Given the fact that the 1889 fire took out almost all of the downtown area of Spokane, the Hotel Carlyle, construction on which began in 1890, is one of the oldest standing hotels in the city. Designed by prominent local architects Loren L Rand and John K Dow, it was built as a
Single Room Occupancy (SRO) hotel. Following the economic collapse of 1893 the hotel went into receivership and was owned and operated by the the Northwest and Pacific Hypotheekbank from 1894 until its sale to Spokane businessman John Hieber in 1908. It was he who undertook the expansion and gave the hotel the name
Hotel Carlyle. The name remained unchanged until it became the
Carlyle Hotel in the 1920s, though the name painted on the north face of the building still reads
Hotel Carlyle.
By 1950, the original function of the Carlyle Hotel, renting furnished rooms, had changed to include apartments. That year the building contained 48 apartments and 55 hotel rooms. Following modifications in the 1950s the Carlyle Hotel evolved into a provider of low income, furnished rental rooms for residents of the downtown area, once again becoming a true Single Room Occupancy hotel.
Today the building is operated as the
Carlyle Care Center.
The Carlyle Care Center (CCC) is a 127-bed assisted living facility providing residential and assisted care for individuals 18 year of age and older.
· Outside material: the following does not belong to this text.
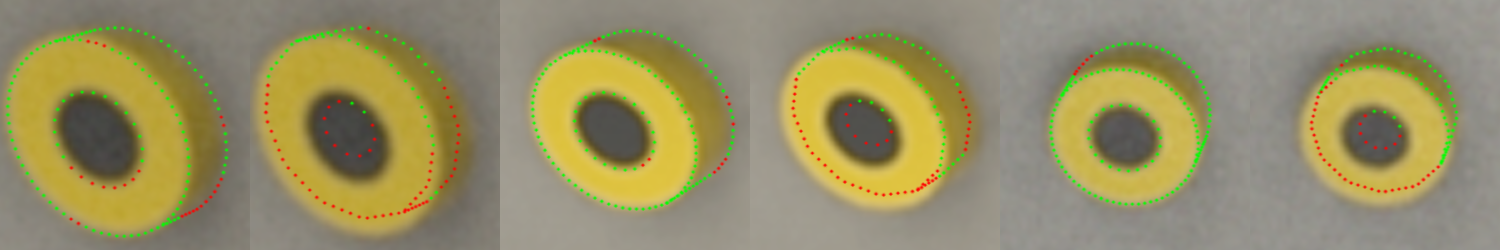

CCC specializes in caring for individuals with chronic mental illness, but also serves those with developmental disabilities, dementia, and/or substance abuse issues.
The Hotel Carlyle is one of the few remaining hotels which have been witness to two of the city's earliest periods of substantial growth, 1889-1893 and 1900-1910. As such, it functioned as an SRO continuously for about 110 years, much longer than almost any others in Spokane. The majority ceased to operate as SROs in the 1960s or 1970s.
Hotel Carlyle
The Bump Block, located at the southwest corner of Second Avenue and Post Street, is a seven-story brick masonry structure with a basalt rubble foundation and a flat built-up roof. It exhibits characteristics of the Brick Commercial Style, distinguished as well by classically inspired elements such as the overhanging corona and modillion block of the cornice, and the round-arched windows with decorative keystones on the third floor. The building, constructed in 1890, was significantly enlarged in 1909. At that time, the original 50 foot (fronting Second Avenue) by 100 foot footprint was expanded southward, along Post Street, by forty feet. Also, the height of the building was raised by three stories, which entailed removal of the original roof and construction of a new cornice. These additions were designed in such a way as to replicate the original exterior appearance of the lower four floors and, through the use of similar Brick Commercial design elements on the upper floors, to create a new but cohesive structure.